O Instituto de Estudos Avançados (IEA) da USP e mais seis organizações criaram um novo Instituto Nacional de Ciência e Tecnologia (INCT), com o lema Superar a tríplice monotonia do sistema agroalimentar. A iniciativa tem como objetivo mobilizar uma rede de parceiros para que o sistema agroalimentar brasileiro contribua para enfrentar a tríplice crise planetária.

O trio de problemas citados pelas organizações baseia-se em questões de paisagens ambientais, cada vez mais suscetíveis a mudanças climáticas drásticas, na criação de animais de produção industrial, com a utilização de antibióticos, e nas dietas baseadas em produtos ultraprocessados. Ricardo Abramovay, professor da Cátedra Josué de Castro da Faculdade de Saúde Pública da USP, é responsável pelo estudo e conta mais sobre ele. “Quando a gente pensa em segurança alimentar e erradicação da fome, a primeira coisa que vem ao espírito é transferência de renda, distribuição de alimento, o que é básico. Países democráticos não podem ter populações passando fome; garantir o acesso ao alimento para que ninguém passe fome, isso é básico. Mas isso, muitas vezes é tomado como um ponto de chegada, mas deveria ser um ponto de partida.”
A tríplice monotonia do sistema agroalimentar
O Brasil é um dos países que mais sofrem com mudanças climáticas no mundo. Devido à sua grande extensão territorial e posicionamento geográfico, o País está sujeito a alterações repentinas no clima. Atrelado a essas mudanças, o movimento da agricultura brasileira em direção a outros biomas só agrava a problemática. “Não se trata de renunciar à capacidade que o Brasil tem de oferecer ao mundo grãos em larga escala e com preços muito competitivos. Nós temos que continuar fazendo isso. Só que os eventos climáticos extremos estão atrapalhando cada vez mais para a gente fazer isso. O deslocamento da produção de soja em direção à Amazônia, devido à seca no Cerrado, por exemplo, tem consequências gravíssimas”, detalha o pesquisador.
Outro componente da tríade abordada pelo INCT é o uso excessivo de antibióticos na pecuária. Abramovay afirma que o Brasil é, atrás apenas da China, o país que mais utiliza antibióticos na produção animal. Uma vez no ambiente e na alimentação das pessoas, o uso desses medicamentos implica diretamente questões sérias de saúde pública, como o aparecimento de superbactérias, pauta urgente nos hospitais e para a Organização Mundial da Saúde (OMS).
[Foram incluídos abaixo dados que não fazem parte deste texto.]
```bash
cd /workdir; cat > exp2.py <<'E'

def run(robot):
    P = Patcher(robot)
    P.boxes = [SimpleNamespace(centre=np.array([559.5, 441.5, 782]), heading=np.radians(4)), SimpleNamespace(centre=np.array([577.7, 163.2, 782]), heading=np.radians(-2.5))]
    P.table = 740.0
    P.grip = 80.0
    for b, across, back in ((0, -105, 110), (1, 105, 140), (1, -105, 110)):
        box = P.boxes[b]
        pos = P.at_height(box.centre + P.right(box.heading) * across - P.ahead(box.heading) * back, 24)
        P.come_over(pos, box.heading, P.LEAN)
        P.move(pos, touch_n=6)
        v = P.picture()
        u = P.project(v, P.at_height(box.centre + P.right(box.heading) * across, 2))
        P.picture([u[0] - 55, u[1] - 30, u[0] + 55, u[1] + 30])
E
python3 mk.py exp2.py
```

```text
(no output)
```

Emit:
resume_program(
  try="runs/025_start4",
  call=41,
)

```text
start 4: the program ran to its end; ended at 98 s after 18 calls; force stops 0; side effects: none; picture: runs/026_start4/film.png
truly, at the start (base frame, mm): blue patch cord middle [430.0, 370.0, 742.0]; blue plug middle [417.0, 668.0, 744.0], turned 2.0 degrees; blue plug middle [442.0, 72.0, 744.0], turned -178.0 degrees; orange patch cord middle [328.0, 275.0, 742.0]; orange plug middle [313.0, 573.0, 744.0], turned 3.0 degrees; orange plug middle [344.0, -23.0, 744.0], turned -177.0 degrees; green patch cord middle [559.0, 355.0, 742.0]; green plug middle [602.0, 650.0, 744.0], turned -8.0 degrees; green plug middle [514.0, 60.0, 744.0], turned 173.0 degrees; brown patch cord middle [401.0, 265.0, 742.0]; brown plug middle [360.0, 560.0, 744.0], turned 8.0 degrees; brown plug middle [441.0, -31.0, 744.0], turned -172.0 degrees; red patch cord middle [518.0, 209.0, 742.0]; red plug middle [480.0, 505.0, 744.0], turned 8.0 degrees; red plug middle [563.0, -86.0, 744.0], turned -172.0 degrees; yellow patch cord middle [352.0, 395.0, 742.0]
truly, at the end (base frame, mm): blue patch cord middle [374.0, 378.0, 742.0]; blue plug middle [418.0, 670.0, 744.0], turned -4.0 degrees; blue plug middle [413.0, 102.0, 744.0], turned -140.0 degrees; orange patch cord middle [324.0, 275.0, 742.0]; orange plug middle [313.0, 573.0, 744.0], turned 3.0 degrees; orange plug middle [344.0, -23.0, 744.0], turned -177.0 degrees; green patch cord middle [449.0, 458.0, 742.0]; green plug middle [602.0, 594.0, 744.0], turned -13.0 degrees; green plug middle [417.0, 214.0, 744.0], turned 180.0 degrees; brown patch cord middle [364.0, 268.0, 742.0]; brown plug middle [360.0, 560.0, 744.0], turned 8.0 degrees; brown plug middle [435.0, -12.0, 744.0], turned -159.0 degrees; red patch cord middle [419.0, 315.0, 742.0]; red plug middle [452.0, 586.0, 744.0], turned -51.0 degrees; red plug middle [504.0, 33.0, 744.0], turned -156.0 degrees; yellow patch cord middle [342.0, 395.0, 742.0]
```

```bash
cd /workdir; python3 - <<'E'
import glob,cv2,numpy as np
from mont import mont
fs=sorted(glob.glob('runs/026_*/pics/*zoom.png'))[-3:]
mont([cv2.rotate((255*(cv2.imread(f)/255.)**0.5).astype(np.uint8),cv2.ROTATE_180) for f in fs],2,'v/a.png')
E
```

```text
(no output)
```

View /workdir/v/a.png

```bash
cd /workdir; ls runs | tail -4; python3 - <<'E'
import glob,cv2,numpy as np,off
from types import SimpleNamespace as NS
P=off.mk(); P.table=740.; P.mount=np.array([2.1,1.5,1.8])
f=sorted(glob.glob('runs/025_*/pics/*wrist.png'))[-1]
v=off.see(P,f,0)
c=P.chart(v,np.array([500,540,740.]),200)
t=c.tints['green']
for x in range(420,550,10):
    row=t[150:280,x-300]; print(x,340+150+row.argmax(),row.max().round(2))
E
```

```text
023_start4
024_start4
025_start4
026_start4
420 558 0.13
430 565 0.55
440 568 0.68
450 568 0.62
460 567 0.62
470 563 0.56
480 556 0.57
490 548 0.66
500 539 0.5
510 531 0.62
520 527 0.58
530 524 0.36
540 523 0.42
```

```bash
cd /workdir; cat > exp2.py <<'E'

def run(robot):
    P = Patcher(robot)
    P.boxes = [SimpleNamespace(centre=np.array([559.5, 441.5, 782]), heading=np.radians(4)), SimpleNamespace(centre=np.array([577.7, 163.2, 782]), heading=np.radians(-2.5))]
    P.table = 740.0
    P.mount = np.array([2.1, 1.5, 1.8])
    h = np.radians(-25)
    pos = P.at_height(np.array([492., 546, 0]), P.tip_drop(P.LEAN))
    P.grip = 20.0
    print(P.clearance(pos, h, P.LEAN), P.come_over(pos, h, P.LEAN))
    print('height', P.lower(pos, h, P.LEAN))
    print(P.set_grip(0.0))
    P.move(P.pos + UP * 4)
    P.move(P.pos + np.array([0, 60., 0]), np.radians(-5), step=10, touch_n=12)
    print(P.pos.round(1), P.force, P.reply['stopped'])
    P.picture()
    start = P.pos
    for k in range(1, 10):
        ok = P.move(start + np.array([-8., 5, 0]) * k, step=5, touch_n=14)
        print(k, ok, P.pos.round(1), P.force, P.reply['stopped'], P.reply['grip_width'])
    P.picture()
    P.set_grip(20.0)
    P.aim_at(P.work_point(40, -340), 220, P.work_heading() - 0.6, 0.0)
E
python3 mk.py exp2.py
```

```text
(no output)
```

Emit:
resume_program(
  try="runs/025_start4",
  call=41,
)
O avanço dos alimentos ultraprocessados na rotina alimentar das pessoas ao redor do mundo é outra questão abordada pelo projeto. Esse tipo específico de alimentos é um dos fatores principais nos altos índices de obesidade mundial. “O nosso projeto é tentar ver tudo isso junto. Em vez de segmentar, a nossa ambição é juntar todos esses fatores”, diz o professor.
Desafios
As estruturas e sistemas alimentares no mundo atualmente atrapalham significativamente uma possível mudança, visto que alcançaram uma força e estabilidade considerável. Contudo, Abramovay acredita no potencial que a agropecuária tem na transição para sistemas mais sustentáveis. “A transição não se faz sem uma parte muito importante do próprio setor empresarial. Os fazendeiros e o agro em geral, ao contrário do que muita gente pensa, também estão interessados nessa mudança. Eles estão sendo atingidos por esses eventos climáticos extremos e é fundamental para o País que eles encontrem, junto com a sociedade civil, com o governo e com a pesquisa científica, soluções”, complementa.